It is time we turned for a few minutes to Felix Bracquemond-a dozen years Meryon's junior, for he was born in 1833. Among the sub-headings to this present chapter there occurs the phrase, " Bracquemond's few noble things." Why "few"?-it may be asked-when, in the Catalogue of the Burlington Club Exhibition of the French Revival of Etching, it is mentioned that the number of his plates extends to about seven hundred, and that the list would have been longer had not Bracquemond, in his later years, accepted an official post which left him little time for this department of work? Well, there are two or three reasons why, with all respect to an indefatigable artist, I still say "few." To begin with, no inconsiderable proportion of Felix Bracquemond's etched plates are works of reproduction-translations (like Rajon's, Waltner's, Unger's, some indeed of Jacquemart's) of the conceptions of another. These may be admirable in their own way-the Erasmus, after the Holbein, in the Louvre, is more than admirable: it is masterly-a monument of austere, firmly-directed labour, recording worthily Holbein's own searching draughtsmanship and profound and final vision of human character. But we have agreed, throughout the greater part of this book, and more especially in those sections of it which are devoted to the art whose greatest charm is often in its spontaneity, to consider original work and work inspired or dictated by others as on a different level. Then again, in such of Bracquemond's prints as are original, there is perhaps even less than is usual, in a fine artist's work, of uniformity of excellence. No very great number of all the plates M. Beraldi industriously chronicles need the collector busy himself with trying to acquire. The largish etchings of great birds, alive or dead, are amongst the most characteristic. With singular freedom and richness-an enjoyment of their plumage and their life, and a great pictorial sense to boot-has Bracquemond rendered them. If I could possess but a single Bracquemond, I would have a fine impression of Le H'aut d'un Battant de Porte, the dark birds hanging there. That plate was wrought in 1865. But Margot la Critique and Vanneaux et Sareellesprints of about the same period-likewise represent the artist; and there is a plate done later, at the instance of the Messrs. Dowdeswell, which is certainly a triumph of technique and of character. This is Le Vicux Coq.
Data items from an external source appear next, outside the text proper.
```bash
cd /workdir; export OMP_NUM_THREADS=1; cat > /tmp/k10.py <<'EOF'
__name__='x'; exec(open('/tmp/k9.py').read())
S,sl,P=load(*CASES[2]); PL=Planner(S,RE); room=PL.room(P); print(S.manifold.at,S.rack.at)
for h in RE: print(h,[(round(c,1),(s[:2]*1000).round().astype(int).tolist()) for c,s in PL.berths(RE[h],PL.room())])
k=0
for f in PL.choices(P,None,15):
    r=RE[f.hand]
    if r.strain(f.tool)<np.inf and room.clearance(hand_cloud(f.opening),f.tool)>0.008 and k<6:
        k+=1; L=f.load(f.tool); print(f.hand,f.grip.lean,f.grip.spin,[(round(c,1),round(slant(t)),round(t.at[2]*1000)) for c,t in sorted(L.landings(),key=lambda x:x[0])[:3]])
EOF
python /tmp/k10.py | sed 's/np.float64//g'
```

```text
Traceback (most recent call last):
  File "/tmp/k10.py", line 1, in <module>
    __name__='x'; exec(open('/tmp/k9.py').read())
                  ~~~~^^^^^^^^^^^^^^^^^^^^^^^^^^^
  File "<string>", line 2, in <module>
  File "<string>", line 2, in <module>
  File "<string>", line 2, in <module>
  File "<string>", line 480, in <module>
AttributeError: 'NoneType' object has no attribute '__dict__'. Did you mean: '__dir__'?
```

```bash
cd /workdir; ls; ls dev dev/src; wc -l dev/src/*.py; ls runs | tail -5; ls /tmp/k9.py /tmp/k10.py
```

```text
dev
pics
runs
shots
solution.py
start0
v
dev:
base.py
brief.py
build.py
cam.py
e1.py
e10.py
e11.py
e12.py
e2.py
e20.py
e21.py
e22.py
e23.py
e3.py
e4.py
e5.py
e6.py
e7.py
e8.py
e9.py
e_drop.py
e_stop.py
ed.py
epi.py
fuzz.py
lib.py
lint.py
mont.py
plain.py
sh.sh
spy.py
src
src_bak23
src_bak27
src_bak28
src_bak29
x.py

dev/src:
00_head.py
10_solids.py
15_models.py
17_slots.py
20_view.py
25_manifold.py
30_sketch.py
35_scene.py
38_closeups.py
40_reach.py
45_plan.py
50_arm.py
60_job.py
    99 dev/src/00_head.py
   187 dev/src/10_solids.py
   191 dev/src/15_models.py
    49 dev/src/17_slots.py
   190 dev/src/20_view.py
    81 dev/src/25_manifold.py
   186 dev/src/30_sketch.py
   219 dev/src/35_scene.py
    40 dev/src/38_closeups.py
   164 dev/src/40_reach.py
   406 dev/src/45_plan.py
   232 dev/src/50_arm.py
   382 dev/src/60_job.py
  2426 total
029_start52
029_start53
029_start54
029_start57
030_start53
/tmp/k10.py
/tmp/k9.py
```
Daubigny, Maxime Lalanne, Meissonier, Corot, are all amongst deceased French artists who have etched ably. The two last-mentioned-doubtless the most important or most popular artists in their own customary mediums -wrought the fewest plates. Corot's are characteristic sketches. Daubigny worked more systematically at etching, and you feel in all his works a sympathetic, picturesque vision of Nature; but his prints never reach exquisiteness.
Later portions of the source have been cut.